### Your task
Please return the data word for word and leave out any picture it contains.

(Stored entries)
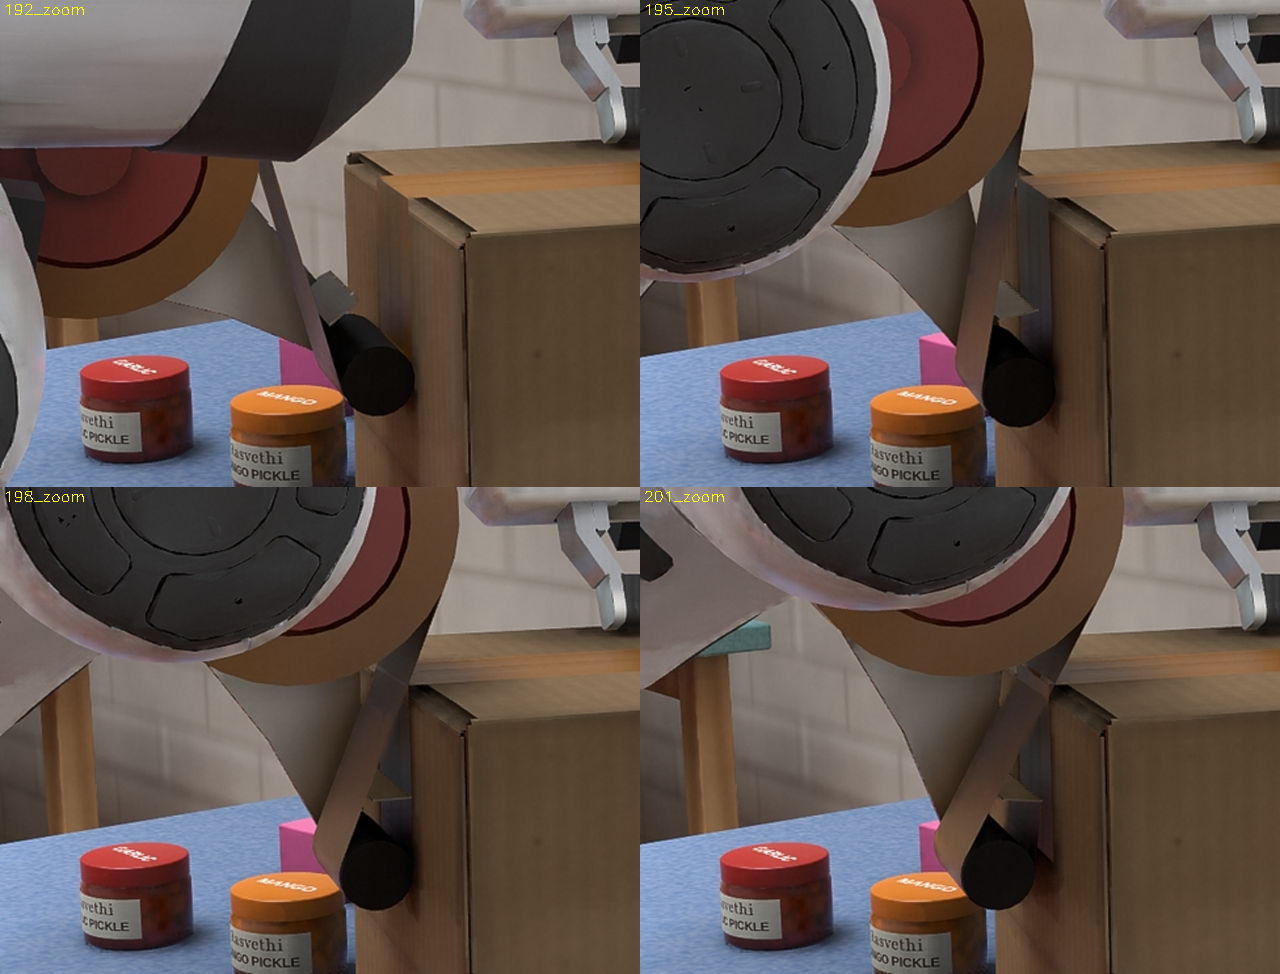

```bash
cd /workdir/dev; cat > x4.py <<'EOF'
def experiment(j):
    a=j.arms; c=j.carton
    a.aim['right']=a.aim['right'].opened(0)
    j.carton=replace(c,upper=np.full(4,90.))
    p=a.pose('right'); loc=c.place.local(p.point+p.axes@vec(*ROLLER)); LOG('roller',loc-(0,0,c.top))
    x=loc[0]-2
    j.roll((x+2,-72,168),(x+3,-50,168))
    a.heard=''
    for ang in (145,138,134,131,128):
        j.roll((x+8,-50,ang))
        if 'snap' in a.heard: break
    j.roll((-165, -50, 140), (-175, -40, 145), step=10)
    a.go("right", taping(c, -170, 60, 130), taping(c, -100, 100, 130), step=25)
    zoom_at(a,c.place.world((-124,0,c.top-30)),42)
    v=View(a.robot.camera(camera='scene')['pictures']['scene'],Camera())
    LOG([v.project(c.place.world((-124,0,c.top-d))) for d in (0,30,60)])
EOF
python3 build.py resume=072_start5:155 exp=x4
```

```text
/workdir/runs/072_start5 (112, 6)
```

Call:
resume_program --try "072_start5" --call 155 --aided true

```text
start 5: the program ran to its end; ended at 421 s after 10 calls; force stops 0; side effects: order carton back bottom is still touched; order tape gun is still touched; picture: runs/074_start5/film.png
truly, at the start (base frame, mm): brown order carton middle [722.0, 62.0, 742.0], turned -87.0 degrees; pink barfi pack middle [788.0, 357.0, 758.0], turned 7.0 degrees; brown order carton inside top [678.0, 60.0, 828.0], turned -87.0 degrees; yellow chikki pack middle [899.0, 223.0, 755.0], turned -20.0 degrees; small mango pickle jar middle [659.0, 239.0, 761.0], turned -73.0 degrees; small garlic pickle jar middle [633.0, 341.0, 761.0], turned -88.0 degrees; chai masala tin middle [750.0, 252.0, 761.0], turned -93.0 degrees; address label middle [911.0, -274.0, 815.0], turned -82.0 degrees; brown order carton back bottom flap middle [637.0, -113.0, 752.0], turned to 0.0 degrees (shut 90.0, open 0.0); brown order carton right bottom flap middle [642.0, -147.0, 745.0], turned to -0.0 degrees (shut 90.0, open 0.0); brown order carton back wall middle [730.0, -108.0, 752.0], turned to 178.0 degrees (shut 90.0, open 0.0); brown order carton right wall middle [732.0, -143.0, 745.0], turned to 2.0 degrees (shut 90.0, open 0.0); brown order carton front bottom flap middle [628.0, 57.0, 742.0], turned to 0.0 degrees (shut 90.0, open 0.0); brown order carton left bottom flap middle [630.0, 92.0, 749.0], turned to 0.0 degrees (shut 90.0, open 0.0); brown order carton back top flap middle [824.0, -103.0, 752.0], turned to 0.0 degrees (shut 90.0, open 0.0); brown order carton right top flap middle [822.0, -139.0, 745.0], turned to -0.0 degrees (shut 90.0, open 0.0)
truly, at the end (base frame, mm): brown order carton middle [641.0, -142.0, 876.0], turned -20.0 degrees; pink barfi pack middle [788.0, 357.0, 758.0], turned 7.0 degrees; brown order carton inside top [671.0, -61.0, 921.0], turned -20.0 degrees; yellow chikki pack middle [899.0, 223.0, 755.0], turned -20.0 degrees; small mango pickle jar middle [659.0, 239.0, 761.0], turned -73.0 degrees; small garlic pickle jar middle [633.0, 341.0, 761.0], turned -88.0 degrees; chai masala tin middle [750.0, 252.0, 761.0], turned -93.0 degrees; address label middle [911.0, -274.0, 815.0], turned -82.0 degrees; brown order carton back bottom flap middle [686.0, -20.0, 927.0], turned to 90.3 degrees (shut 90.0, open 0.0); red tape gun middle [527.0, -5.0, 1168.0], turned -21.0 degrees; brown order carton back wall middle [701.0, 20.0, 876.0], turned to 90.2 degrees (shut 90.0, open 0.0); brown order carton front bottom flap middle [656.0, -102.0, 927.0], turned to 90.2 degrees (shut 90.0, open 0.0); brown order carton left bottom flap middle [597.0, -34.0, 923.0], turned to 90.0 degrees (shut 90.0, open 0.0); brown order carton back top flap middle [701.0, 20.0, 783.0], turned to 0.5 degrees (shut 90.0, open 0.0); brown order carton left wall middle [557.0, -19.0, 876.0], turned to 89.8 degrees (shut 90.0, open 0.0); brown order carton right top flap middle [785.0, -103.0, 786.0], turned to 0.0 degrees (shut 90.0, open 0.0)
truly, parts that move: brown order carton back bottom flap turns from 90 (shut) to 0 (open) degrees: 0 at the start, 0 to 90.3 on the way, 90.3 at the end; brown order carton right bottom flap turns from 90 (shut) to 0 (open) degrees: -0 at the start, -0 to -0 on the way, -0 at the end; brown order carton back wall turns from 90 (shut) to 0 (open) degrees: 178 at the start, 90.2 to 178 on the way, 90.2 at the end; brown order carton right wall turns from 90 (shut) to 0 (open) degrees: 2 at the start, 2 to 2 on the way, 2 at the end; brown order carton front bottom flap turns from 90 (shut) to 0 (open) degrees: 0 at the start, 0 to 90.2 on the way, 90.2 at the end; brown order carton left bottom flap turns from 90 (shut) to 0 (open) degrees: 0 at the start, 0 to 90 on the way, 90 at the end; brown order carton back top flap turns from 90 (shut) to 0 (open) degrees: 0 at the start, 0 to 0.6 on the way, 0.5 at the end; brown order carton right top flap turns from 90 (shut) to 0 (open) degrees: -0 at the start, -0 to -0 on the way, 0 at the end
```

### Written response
```bash
cd /workdir/dev; cat > x4.py <<'EOF'
def experiment(j):
    a=j.arms; c=j.carton
    a.aim['right']=a.aim['right'].opened(0)
    j.carton=replace(c,upper=np.full(4,90.))
    p=a.pose('right'); loc=c.place.local(p.point+p.axes@vec(*ROLLER)); LOG('roller',loc-(0,0,c.top))
    x=loc[0]-2
    j.roll((x+2,-72,168),(x+3,-50,168))
    a.heard=''
    for ang in (145,138,134,131,128):
        j.roll((x+8,-50,ang))
        if 'snap' in a.heard: break
    j.roll((-165, -50, 140), (-175, -40, 145), step=10)
    a.go("right", taping(c, -170, 60, 130), taping(c, -100, 100, 130), step=25)
    zoom_at(a,c.place.world((-124,0,c.top-30)),42)
    v=View(a.robot.camera(camera='scene')['pictures']['scene'],Camera())
    LOG([v.project(c.place.world((-124,0,c.top-d))) for d in (0,30,60)])
EOF
python3 build.py resume=072_start5:155 exp=x4
```

```text
/workdir/runs/072_start5 (112, 6)
```

Call:
resume_program --try "072_start5" --call 155 --aided true

```text
start 5: the program ran to its end; ended at 421 s after 10 calls; force stops 0; side effects: order carton back bottom is still touched; order tape gun is still touched; picture: runs/074_start5/film.png
truly, at the start (base frame, mm): brown order carton middle [722.0, 62.0, 742.0], turned -87.0 degrees; pink barfi pack middle [788.0, 357.0, 758.0], turned 7.0 degrees; brown order carton inside top [678.0, 60.0, 828.0], turned -87.0 degrees; yellow chikki pack middle [899.0, 223.0, 755.0], turned -20.0 degrees; small mango pickle jar middle [659.0, 239.0, 761.0], turned -73.0 degrees; small garlic pickle jar middle [633.0, 341.0, 761.0], turned -88.0 degrees; chai masala tin middle [750.0, 252.0, 761.0], turned -93.0 degrees; address label middle [911.0, -274.0, 815.0], turned -82.0 degrees; brown order carton back bottom flap middle [637.0, -113.0, 752.0], turned to 0.0 degrees (shut 90.0, open 0.0); brown order carton right bottom flap middle [642.0, -147.0, 745.0], turned to -0.0 degrees (shut 90.0, open 0.0); brown order carton back wall middle [730.0, -108.0, 752.0], turned to 178.0 degrees (shut 90.0, open 0.0); brown order carton right wall middle [732.0, -143.0, 745.0], turned to 2.0 degrees (shut 90.0, open 0.0); brown order carton front bottom flap middle [628.0, 57.0, 742.0], turned to 0.0 degrees (shut 90.0, open 0.0); brown order carton left bottom flap middle [630.0, 92.0, 749.0], turned to 0.0 degrees (shut 90.0, open 0.0); brown order carton back top flap middle [824.0, -103.0, 752.0], turned to 0.0 degrees (shut 90.0, open 0.0); brown order carton right top flap middle [822.0, -139.0, 745.0], turned to -0.0 degrees (shut 90.0, open 0.0)
truly, at the end (base frame, mm): brown order carton middle [641.0, -142.0, 876.0], turned -20.0 degrees; pink barfi pack middle [788.0, 357.0, 758.0], turned 7.0 degrees; brown order carton inside top [671.0, -61.0, 921.0], turned -20.0 degrees; yellow chikki pack middle [899.0, 223.0, 755.0], turned -20.0 degrees; small mango pickle jar middle [659.0, 239.0, 761.0], turned -73.0 degrees; small garlic pickle jar middle [633.0, 341.0, 761.0], turned -88.0 degrees; chai masala tin middle [750.0, 252.0, 761.0], turned -93.0 degrees; address label middle [911.0, -274.0, 815.0], turned -82.0 degrees; brown order carton back bottom flap middle [686.0, -20.0, 927.0], turned to 90.3 degrees (shut 90.0, open 0.0); red tape gun middle [527.0, -5.0, 1168.0], turned -21.0 degrees; brown order carton back wall middle [701.0, 20.0, 876.0], turned to 90.2 degrees (shut 90.0, open 0.0); brown order carton front bottom flap middle [656.0, -102.0, 927.0], turned to 90.2 degrees (shut 90.0, open 0.0); brown order carton left bottom flap middle [597.0, -34.0, 923.0], turned to 90.0 degrees (shut 90.0, open 0.0); brown order carton back top flap middle [701.0, 20.0, 783.0], turned to 0.5 degrees (shut 90.0, open 0.0); brown order carton left wall middle [557.0, -19.0, 876.0], turned to 89.8 degrees (shut 90.0, open 0.0); brown order carton right top flap middle [785.0, -103.0, 786.0], turned to 0.0 degrees (shut 90.0, open 0.0)
truly, parts that move: brown order carton back bottom flap turns from 90 (shut) to 0 (open) degrees: 0 at the start, 0 to 90.3 on the way, 90.3 at the end; brown order carton right bottom flap turns from 90 (shut) to 0 (open) degrees: -0 at the start, -0 to -0 on the way, -0 at the end; brown order carton back wall turns from 90 (shut) to 0 (open) degrees: 178 at the start, 90.2 to 178 on the way, 90.2 at the end; brown order carton right wall turns from 90 (shut) to 0 (open) degrees: 2 at the start, 2 to 2 on the way, 2 at the end; brown order carton front bottom flap turns from 90 (shut) to 0 (open) degrees: 0 at the start, 0 to 90.2 on the way, 90.2 at the end; brown order carton left bottom flap turns from 90 (shut) to 0 (open) degrees: 0 at the start, 0 to 90 on the way, 90 at the end; brown order carton back top flap turns from 90 (shut) to 0 (open) degrees: 0 at the start, 0 to 0.6 on the way, 0.5 at the end; brown order carton right top flap turns from 90 (shut) to 0 (open) degrees: -0 at the start, -0 to -0 on the way, 0 at the end
```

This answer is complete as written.